If you compare the riders that I played with in the seventies (the one in the yellow jersey in this pictue) and those found in the 1980s game Sprint (the one in the red jersey), you may notice than the "later" cyclists are inspired by (or copied from) an earlier model since you can still see the traces of the tires wrapped in the shoulders of the cyclist (only in the rider in the "climber" position"). If you look closely at the riders in the Sotorres boxes you may also find traces of tires in some riders of the Aludo-inspired-climber position, though not in others. By the way, these two riders are made of stiff plastic and they are NOT made by Sotorres.

 

 

Box made by Artec-Pilen (from Ibi, Alicante) with a Caja Rural team car (Kelme, ONCE and Reynolds teams cars were also available) and four Aludo-inspired cyclists. They are very similar to those used for the game Sprint, but the colour of the bicycle is different. I have seen such boxes with Sotorres Starlux and Salza-inspired riders too.
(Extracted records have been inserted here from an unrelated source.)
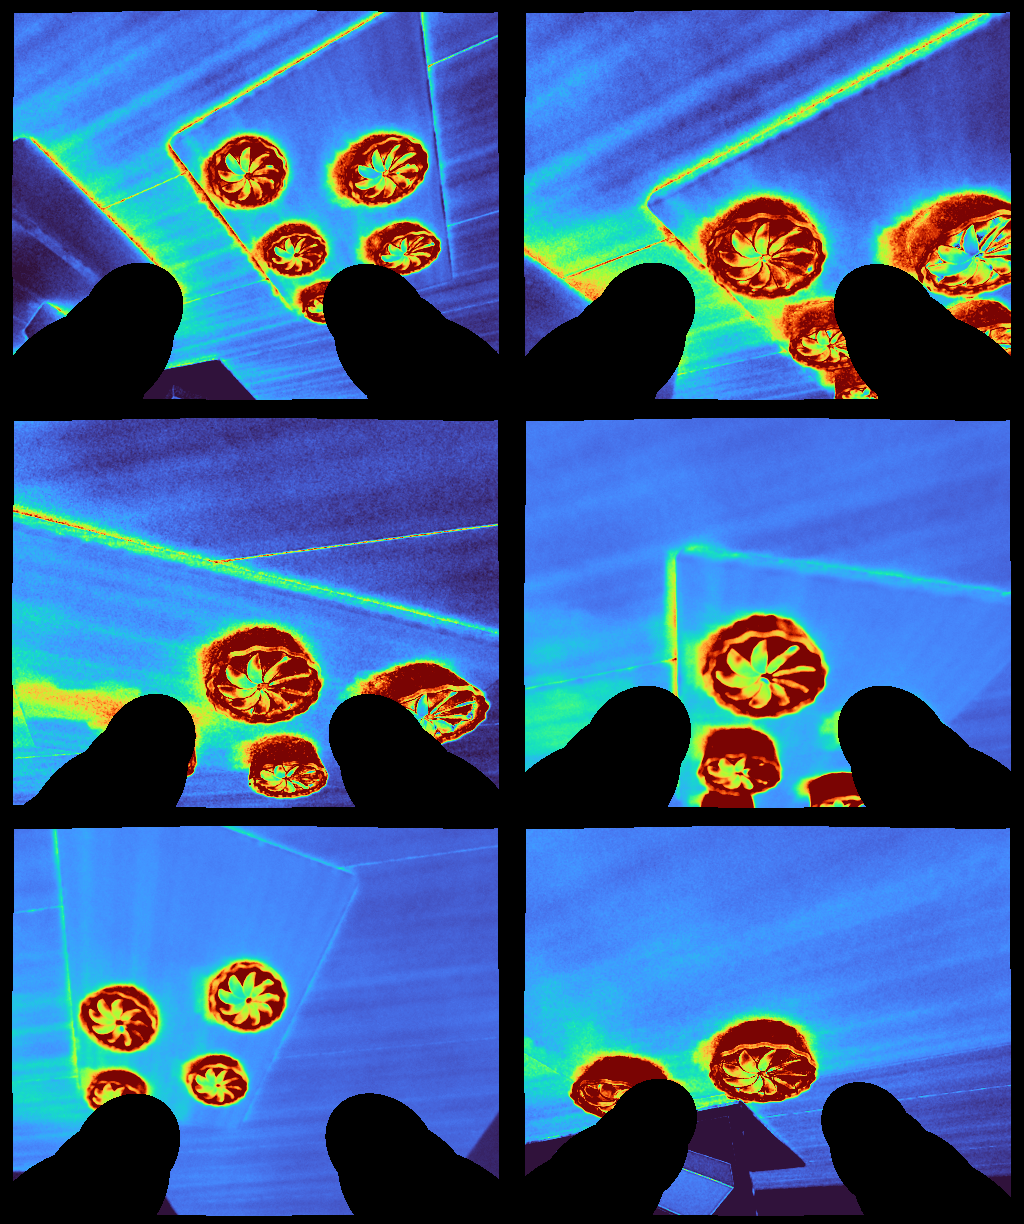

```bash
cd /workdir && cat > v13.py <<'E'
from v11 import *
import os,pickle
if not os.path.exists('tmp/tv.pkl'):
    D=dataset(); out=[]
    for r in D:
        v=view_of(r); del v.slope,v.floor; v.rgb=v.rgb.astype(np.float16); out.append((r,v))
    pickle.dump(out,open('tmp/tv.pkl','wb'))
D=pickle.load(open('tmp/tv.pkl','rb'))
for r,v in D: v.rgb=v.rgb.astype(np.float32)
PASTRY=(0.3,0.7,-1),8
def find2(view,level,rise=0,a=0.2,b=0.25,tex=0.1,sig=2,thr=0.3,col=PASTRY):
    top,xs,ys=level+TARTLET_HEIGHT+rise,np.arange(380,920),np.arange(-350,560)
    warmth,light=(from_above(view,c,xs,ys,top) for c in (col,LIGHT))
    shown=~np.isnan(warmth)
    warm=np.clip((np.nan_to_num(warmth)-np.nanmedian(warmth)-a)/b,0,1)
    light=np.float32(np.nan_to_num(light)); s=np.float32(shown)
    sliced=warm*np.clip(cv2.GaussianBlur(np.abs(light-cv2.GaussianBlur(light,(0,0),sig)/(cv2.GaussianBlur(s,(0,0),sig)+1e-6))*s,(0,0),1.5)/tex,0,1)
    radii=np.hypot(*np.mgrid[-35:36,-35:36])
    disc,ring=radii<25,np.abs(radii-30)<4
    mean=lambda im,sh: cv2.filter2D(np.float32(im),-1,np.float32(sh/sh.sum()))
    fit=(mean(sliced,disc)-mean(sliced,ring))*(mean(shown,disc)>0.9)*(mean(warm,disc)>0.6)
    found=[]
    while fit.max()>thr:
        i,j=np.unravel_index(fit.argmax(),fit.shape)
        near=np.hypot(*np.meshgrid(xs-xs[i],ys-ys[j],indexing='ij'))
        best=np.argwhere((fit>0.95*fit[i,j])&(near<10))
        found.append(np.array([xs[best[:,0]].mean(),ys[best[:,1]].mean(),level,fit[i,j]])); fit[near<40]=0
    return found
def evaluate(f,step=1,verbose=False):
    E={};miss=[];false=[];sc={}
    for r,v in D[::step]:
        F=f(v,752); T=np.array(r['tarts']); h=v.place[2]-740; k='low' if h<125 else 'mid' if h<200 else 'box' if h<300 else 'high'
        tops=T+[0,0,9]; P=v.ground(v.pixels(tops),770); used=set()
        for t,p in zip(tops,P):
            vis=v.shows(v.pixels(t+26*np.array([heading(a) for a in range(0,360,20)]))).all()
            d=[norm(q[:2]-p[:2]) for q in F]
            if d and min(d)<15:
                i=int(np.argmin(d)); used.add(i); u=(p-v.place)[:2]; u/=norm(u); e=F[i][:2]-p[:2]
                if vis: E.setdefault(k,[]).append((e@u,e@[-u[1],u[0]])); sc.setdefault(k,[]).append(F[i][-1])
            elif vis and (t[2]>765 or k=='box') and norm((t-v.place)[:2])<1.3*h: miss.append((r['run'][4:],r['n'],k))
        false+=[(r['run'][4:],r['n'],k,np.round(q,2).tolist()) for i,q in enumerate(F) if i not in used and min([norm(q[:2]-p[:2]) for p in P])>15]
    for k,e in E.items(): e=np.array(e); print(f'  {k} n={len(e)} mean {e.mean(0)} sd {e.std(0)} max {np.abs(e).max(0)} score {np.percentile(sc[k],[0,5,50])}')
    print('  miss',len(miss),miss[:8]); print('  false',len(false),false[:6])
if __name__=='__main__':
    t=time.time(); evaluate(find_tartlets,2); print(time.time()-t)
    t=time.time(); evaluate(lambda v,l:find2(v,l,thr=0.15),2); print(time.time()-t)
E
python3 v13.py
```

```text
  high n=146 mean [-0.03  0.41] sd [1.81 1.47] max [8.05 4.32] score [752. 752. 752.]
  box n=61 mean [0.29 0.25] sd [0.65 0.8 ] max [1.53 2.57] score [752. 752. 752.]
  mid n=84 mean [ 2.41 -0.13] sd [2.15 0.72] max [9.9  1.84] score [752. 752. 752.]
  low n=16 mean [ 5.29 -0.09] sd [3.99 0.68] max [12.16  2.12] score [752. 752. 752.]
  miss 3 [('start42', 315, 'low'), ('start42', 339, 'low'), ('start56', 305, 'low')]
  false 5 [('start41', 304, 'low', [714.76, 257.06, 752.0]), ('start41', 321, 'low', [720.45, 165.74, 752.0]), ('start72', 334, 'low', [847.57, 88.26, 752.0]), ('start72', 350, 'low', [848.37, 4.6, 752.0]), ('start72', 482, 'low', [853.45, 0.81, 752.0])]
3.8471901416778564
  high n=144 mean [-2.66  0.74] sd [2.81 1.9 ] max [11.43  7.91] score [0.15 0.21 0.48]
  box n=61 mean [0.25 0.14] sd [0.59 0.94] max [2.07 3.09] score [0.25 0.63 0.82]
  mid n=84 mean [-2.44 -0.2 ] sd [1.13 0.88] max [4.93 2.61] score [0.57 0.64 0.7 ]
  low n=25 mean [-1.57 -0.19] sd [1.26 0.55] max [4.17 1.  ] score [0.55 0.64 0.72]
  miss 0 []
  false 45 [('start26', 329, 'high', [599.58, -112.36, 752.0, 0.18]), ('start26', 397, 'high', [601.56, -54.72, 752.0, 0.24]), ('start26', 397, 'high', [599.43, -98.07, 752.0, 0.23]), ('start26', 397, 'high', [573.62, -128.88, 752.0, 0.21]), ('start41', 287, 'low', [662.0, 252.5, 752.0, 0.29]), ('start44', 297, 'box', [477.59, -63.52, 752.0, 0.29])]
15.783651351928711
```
These boxes were made in the late 1980s or early 1990s.

 

 

These riders are flatter than the rest featured in this section. They are almost 2-dimensional (I should have included a zenital picture), not so dissimilar from the mid-sized Montaplex set. However, these are made of stiff (thus easy breakable) plastic. The former owner inscribed the names of late-60s-early-1970s cyclists. Some of them were not so famous outside Spain (Eduardo Castelló, Jesús Aranzabal, Andrés Gandarias). Wagtmans was not so well-known either (and has his name misspelled). I guess the owner had a much bigger peloton and/or a penchant for obscure riders.

 

 

Here is an unusual colour variation. These rider is wearing the colours of the Spanish Republican flag (though inverted, red should have been on top and purple on bottom). I found it quite recently, though it is obviiously not so recent. What makes this one special is that it  could not have been sold (or even made) in Spain before 1975, as we still were under a fascist dictatorship. By the way, the Spanish cyclists in the 1936 Tour de France (running for the mixed Spain/Luxembourg team) were wearing jerseis in the republican colours (though all the available pictures are black and white). The Spanish civil war was declared during the Tour, but the cyclist finished the race nevertheless (and some of them did not return to Spain).

 

 

UNPAINTED CYCLISTS

Unpainted cyclists were mostly sold on the street vendor channel, or distributed as bonuses with various products. According to Jesús Hermida, at one point there were in Spain around one thousand small manufacturers with plastic injection machines producing all kinds of plastic figurines in a huge variety of sizes and packages, sometimes operating from their own homes. They made their own molds, almost always illegal copies of other brands products.

 

 



Assortment of Spanish 1970s kiosk  cyclists.

These cyclists are 52 mm long. As you can see, there are 6 different positions, though some are not so different. These cyclists are not only of the same size, but all of them are very flat and unstable. Their base is 42x5 mm, in all six cases. But this does not compulsory means that they are from the same maker. Some may have been made by Esjusa for Montaplex bags, some maybe not. Besides, some of these are more common than others, which might be a sign of different origins. It's hard to tell.

 

 



On the other hand, these are definitely Montaplex two-position cyclists (52 mm).

 

 

 



As far as I know, these 50mm long riders might have been give as bonuses with Elena washing-machine detergent. Not sure, though.

 

 

 

Description written in December 2022.